Here’s a checkerboard. Suppose we put a checker on each of the nine squares in the lower left corner. And suppose that any checker can move in any direction by jumping over an adjacent checker, provided that the square beyond it is vacant. Is there some combination of moves by which we can transfer the nine checkers to the nine squares in the upper left corner of the board?

One other notable problem from Sam Loyd’s Cyclopedia of 5000 Puzzles: A father left to his four sons this square field, with the instruction that they divide it into four pieces, each of the same shape and size, so that each piece of land contained one of the trees. How did they manage it?

Donald Aucamp offered this problem in the Puzzle Corner department of MIT Technology Review in October 2003. Three logicians, A, B, and C, are wearing hats. Each of them knows that a positive integer has been painted on each of the hats, and each of them can see her companions’ integers but not her own. They also know that one of the integers is the sum of the other two. Now they engage in a contest to see which can be the first to determine her own number. A goes first, then B, then C, and so on in a circle until someone correctly names her number. In the first round, all three of them pass, but in the second round A correctly announces that her number is 50. How did she know this, and what were the other numbers?

A pretty dissection puzzle by Sam Loyd. Cut this figure into three pieces that will fit together to make a square.

From Henry Dudeney:

Take an ordinary pack of playing cards and regard all the court cards as tens. Now, look at the top card — say it is a seven — place it on the table face downwards and play more cards on top of it, counting up to twelve. Thus, the bottom card being seven, the next will be eight, the next nine, and so on, making six cards in that pile. Then look again at the top card of the pack — say it is a queen — then count 10, 11, 12 (three cards in all), and complete the second pile. Continue this, always counting up to twelve, and if at last you have not sufficient cards to complete a pile, put these apart. Now, if I am told how many piles have been made and how many unused cards remain over, I can at once tell you the sum of all the bottom cards in the piles. I simply multiply by 13 the number of piles less 4, and add the number of cards left over. Thus, if there were 6 piles and 5 cards over, then 13 times 2 (i.e. 6 less 4) added to 5 equals 31, the sum of the bottom cards. Why is this?

A problem from the October 1959 issue of Eureka, the journal of the Cambridge University Mathematical Society:

A. The total number of true statements in this problem is 0 or 1 or 3.
B. The total number of true statements in this problem is 1 or 2 or 3.
C. The total number of true statements in this problem (excluding this one) is 0 or 1 or 3.
D. The total number of true statements in this problem (excluding this one) is 1 or 2 or 3.

Which of these statements are true?

Two runners start from the same point on a circular track and run at different constant speeds. If they run in opposite directions on the track, they meet after a minute. If they run in the same direction, they meet after an hour. What’s the ratio of their speeds?

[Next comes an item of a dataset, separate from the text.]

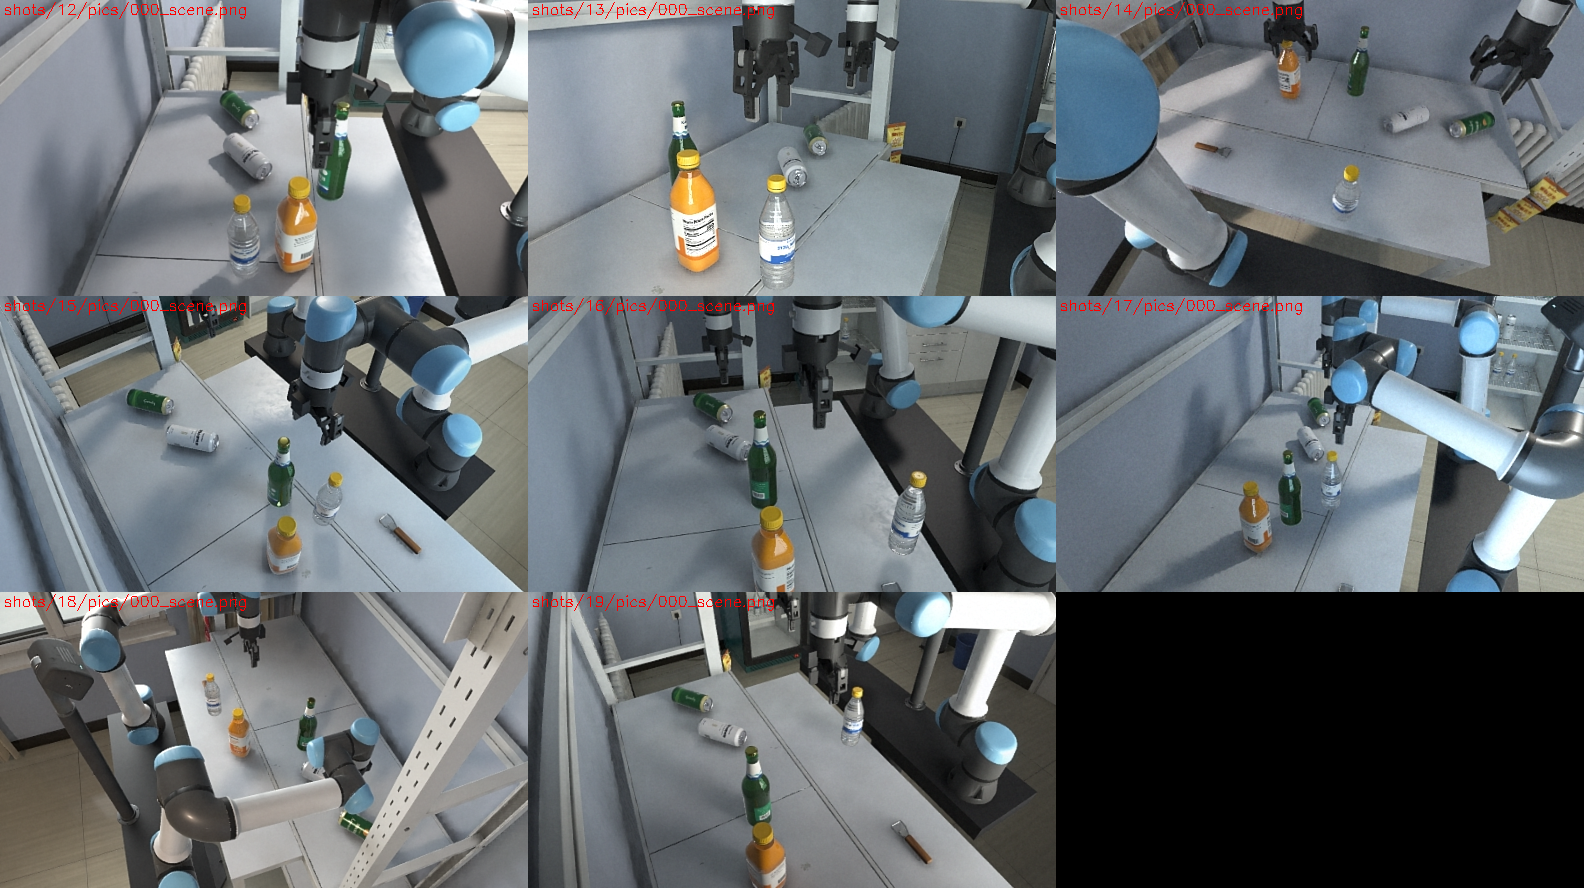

In an office the boy owed one of the clerks threepence, the clerk owed the cashier twopence, and the cashier owed the boy twopence. One day the boy, having a penny, decided to diminish his debt, and gave the penny to the clerk, who in turn paid half his debt by giving it to the cashier, the latter gave it back to the boy, saying, ‘That makes one penny I owe you now;’ the office boy again passed it to the clerk, who passed it to the cashier, who in turn passed it back to the boy, and the boy discharged his entire debt by handing it over to the clerk, thereby squaring all accounts.

— John Scott, The Puzzle King, 1899

The Royal Statistical Society’s Christmas Quiz runs through January 29 this year — 18 fiendish puzzles to mark the tradition’s 30th anniversary.

“Cracking the puzzles below will require a potent mix of general knowledge, logic, lateral thinking and searching skills — but, as usual, no specialist mathematical knowledge is needed.”

Entry is free and open to everyone. The top two entries will receive £100 and £50 in gift vouchers of their choice, and the quizmaster has pledged a donation of £900 to charities nominated by the top performers.

See the quiz web page for rules, entry instructions, and some tips for budding solvers.

A perplexing question by the Soviet science writer Yakov Perelman:

If a clock takes three seconds to strike three, how long does it take to strike seven?